Фыркнув, Канчей добродушно засмеялся.
— Не помнить! Чтобы их дурачить! Если призраки вернутся, они последуют за запахом — обратно в воздух, которому принадлежат. Сипадж, Фия, если они опять тебе приснятся, ты должна кому-нибудь сказать, — предупредил он, ибо Канчей ВаКашан был рассудительным человеком, а затем добавил: — Иногда ленты просто красивы. Джанада думают, что они лишь украшение. Иногда это так и есть. — Он снова засмеялся и доверительно сообщил: — Джанада подобны призракам. Их можно дурачить.
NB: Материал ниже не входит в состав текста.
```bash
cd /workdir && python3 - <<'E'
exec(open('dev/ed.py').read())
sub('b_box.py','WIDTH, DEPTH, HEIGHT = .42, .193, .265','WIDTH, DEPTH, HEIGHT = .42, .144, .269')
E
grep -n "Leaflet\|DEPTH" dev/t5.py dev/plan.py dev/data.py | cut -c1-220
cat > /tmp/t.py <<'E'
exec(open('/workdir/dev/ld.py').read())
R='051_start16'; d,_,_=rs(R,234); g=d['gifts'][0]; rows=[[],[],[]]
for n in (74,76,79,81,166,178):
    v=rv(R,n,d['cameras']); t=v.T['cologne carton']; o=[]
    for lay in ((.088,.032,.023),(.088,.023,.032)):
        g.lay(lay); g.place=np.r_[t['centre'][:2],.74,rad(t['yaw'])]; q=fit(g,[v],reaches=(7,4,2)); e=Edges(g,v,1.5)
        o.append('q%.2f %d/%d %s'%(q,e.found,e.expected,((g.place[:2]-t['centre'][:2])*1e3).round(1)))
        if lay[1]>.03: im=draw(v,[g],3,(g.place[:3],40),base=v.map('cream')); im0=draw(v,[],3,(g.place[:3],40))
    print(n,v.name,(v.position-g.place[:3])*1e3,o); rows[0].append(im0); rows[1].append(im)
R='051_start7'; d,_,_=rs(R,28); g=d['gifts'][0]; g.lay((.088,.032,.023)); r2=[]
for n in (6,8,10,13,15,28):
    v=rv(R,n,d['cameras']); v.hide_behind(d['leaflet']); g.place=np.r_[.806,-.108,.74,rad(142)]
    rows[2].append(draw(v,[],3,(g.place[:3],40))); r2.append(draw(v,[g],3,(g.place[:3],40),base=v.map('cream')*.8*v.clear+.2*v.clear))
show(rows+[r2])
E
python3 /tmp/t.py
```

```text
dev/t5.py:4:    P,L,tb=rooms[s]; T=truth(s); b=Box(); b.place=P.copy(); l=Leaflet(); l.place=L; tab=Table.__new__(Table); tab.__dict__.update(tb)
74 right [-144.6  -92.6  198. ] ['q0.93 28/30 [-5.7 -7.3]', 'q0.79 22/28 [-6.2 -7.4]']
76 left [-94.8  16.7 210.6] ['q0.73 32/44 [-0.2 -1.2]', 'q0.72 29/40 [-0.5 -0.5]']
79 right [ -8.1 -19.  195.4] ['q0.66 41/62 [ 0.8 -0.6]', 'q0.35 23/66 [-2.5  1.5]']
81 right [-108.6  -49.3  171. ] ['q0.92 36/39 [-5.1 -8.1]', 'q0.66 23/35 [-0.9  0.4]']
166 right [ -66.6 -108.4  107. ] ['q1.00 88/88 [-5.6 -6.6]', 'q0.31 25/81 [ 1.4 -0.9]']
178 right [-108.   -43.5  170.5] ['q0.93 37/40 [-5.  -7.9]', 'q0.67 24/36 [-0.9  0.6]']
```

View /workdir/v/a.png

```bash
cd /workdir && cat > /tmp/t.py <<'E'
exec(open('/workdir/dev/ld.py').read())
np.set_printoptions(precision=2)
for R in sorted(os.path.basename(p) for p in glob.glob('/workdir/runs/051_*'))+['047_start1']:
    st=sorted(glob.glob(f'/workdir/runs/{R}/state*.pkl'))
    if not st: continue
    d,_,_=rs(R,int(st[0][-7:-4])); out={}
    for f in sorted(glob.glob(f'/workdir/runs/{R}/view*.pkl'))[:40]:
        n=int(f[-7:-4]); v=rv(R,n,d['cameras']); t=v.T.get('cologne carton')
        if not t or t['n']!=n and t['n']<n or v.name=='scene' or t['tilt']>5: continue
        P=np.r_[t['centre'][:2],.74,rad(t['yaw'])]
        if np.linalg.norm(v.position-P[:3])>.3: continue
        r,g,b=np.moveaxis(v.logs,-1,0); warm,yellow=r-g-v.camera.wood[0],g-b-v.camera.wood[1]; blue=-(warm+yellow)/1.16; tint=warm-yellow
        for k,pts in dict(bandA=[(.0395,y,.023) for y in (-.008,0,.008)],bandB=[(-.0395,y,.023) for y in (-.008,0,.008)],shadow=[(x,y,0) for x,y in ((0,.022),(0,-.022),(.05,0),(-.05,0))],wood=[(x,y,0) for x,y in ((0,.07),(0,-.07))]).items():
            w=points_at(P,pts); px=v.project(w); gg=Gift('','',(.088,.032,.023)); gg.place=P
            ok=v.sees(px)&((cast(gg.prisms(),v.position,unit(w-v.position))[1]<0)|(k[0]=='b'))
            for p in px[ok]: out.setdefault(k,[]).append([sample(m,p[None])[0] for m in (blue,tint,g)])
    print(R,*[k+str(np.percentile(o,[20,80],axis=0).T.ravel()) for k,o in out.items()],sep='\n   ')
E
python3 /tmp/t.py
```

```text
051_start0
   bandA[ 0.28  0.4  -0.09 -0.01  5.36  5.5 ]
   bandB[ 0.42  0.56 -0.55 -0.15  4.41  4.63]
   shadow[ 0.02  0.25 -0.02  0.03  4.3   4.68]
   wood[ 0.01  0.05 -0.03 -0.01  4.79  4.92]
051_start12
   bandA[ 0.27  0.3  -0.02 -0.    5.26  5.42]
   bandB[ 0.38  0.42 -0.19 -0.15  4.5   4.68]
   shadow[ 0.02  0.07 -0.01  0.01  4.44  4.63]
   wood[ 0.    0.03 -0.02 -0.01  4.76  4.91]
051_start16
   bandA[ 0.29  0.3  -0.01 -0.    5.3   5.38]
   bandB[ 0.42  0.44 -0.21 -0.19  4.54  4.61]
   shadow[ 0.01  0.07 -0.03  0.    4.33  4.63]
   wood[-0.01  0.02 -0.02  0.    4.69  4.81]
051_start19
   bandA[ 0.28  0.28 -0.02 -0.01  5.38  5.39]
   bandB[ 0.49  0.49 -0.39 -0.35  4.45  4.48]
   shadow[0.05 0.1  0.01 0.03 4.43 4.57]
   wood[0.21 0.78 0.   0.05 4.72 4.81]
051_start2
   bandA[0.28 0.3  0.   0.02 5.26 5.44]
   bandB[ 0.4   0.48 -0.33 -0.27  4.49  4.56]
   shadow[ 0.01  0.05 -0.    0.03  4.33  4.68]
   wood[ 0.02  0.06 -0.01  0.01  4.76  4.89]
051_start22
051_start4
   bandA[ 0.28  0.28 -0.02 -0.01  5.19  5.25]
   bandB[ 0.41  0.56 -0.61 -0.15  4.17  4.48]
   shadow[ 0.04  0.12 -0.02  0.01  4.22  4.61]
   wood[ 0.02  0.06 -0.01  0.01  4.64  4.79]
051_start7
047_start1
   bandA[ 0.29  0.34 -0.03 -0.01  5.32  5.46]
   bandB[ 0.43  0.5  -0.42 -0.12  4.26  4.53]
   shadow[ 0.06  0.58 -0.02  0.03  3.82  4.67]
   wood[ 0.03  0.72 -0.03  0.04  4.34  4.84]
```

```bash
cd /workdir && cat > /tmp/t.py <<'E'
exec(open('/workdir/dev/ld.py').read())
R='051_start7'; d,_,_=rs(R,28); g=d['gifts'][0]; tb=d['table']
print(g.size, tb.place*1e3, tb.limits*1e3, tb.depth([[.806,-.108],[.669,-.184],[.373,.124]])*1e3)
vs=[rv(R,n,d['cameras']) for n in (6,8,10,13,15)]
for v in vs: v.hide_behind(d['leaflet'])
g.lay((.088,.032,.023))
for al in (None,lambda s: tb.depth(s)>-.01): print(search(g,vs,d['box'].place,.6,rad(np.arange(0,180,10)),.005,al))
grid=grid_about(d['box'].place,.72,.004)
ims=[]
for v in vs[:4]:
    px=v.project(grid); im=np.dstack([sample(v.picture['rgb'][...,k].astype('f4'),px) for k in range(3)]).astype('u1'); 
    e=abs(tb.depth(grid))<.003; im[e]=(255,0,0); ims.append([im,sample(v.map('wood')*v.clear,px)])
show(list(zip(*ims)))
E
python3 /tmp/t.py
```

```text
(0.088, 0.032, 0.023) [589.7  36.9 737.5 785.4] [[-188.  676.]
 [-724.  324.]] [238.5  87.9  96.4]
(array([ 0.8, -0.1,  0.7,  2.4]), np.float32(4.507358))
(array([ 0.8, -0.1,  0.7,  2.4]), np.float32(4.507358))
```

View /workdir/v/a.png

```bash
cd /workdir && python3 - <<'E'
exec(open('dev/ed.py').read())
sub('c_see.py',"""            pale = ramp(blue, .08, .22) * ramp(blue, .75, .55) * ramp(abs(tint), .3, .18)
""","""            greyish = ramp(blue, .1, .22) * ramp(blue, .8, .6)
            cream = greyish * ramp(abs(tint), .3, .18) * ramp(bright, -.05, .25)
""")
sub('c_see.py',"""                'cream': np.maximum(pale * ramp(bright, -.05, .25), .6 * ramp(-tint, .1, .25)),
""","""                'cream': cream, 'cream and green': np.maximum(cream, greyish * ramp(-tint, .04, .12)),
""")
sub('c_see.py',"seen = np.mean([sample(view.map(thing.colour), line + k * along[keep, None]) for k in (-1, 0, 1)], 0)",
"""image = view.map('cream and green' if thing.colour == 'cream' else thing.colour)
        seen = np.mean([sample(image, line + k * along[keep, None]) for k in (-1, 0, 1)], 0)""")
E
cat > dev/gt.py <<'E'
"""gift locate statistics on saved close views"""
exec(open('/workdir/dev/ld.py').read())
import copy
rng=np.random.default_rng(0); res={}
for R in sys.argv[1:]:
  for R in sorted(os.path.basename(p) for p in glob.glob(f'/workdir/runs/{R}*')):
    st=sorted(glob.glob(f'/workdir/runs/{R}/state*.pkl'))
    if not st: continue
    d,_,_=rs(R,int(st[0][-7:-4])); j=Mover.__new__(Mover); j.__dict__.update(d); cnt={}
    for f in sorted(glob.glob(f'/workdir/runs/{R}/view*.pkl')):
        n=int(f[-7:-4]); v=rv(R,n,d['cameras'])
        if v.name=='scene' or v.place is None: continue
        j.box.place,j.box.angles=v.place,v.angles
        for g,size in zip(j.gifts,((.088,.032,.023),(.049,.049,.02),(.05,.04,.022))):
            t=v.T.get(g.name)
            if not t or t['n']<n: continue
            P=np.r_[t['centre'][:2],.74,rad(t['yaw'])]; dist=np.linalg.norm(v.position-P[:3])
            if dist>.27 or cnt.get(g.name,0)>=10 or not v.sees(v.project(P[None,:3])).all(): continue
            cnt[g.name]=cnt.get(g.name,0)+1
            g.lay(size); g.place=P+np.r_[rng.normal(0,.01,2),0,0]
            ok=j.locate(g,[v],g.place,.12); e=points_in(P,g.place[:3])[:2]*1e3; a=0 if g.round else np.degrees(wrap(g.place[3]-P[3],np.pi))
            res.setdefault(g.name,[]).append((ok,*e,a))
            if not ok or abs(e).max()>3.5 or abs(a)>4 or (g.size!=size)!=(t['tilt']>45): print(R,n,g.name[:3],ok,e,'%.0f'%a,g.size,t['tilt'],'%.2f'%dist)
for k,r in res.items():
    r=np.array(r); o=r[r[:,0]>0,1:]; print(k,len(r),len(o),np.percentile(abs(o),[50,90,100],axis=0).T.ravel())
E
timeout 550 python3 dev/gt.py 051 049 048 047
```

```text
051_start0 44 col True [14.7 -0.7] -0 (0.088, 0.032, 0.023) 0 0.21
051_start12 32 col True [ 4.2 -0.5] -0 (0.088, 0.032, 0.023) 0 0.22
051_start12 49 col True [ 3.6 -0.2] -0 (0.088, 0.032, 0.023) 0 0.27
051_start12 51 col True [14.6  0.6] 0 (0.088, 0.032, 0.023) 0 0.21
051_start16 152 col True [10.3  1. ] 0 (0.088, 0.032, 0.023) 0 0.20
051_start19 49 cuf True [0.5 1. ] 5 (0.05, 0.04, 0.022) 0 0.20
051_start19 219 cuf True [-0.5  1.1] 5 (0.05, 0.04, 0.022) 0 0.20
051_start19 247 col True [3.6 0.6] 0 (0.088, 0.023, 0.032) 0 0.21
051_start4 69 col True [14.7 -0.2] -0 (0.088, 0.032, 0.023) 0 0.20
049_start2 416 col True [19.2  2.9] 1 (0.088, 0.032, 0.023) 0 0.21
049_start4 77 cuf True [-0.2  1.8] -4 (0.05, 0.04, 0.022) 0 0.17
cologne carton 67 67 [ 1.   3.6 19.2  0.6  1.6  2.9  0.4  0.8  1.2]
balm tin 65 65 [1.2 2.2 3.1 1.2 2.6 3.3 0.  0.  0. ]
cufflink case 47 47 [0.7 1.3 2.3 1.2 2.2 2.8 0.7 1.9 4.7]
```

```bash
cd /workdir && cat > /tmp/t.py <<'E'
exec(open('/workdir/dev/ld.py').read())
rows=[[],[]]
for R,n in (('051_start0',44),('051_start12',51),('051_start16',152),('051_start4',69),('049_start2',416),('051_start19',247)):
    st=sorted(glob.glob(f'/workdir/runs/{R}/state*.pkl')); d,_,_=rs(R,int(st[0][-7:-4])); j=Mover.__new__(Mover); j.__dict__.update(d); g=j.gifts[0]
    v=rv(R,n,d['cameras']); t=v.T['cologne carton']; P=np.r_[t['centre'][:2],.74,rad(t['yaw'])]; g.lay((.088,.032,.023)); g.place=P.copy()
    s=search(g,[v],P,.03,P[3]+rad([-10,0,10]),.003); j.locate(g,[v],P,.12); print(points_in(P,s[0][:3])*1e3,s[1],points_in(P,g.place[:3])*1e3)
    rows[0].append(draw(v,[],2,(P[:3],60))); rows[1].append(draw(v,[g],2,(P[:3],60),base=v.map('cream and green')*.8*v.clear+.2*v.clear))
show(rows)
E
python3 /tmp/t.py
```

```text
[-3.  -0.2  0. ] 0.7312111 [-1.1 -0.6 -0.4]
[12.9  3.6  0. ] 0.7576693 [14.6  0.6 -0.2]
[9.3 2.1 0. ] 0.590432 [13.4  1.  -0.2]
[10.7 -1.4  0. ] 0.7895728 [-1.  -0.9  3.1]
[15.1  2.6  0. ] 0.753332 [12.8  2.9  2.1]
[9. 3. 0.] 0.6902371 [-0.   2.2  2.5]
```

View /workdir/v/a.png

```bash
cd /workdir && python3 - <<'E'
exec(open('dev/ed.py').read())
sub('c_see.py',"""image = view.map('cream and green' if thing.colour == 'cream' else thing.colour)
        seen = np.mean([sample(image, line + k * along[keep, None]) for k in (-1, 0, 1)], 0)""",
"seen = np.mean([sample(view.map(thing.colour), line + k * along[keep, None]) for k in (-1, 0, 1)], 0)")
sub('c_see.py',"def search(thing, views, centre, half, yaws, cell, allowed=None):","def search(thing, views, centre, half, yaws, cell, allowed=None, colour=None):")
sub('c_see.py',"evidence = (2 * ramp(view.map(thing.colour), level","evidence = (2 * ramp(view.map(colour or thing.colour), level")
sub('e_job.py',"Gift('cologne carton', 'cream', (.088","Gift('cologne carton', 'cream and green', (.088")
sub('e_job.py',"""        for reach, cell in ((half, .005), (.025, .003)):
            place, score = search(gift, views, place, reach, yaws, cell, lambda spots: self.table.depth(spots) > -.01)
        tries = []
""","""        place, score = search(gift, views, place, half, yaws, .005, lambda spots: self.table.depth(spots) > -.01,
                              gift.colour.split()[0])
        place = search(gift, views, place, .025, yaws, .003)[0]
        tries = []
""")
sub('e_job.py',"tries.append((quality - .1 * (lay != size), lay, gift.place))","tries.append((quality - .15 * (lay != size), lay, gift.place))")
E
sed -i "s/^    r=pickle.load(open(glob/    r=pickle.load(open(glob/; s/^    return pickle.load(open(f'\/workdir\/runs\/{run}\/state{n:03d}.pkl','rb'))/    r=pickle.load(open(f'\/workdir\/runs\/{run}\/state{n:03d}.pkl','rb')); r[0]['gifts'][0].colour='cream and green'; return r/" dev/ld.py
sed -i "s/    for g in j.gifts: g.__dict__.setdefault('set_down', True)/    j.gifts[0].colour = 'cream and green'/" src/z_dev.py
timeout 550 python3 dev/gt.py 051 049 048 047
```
Энн сейчас принялась бы расспрашивать, почему призраки возвращаются, а также когда и каким образом; Эмилио и прочие священники пришли бы в восторг от понятий запаха, духа и взаимодействия с незримым миром. София подняла ленты, ощущая пальцами их атласную гладкость. Лента Энн была серебряно-белой. Как ее волосы, возможно? Но нет — у Джорджа тоже были белые волосы, а его лента ярко-красная. Лента Эмилио имела зеленый цвет, и София удивилась: почему? Та, что относилась к Джимми, ее мужу, светилась ясной голубизной; София подумал о его глазах и поднесла эту ленту к лицу, чтобы вдохнуть аромат. Он напоминал запах сена, травянистый и вяжущий. У Софии перехватило дыхание, и она опустила ленту. Нет, подумала она. Джимми мертв. Я больше не буду плакать.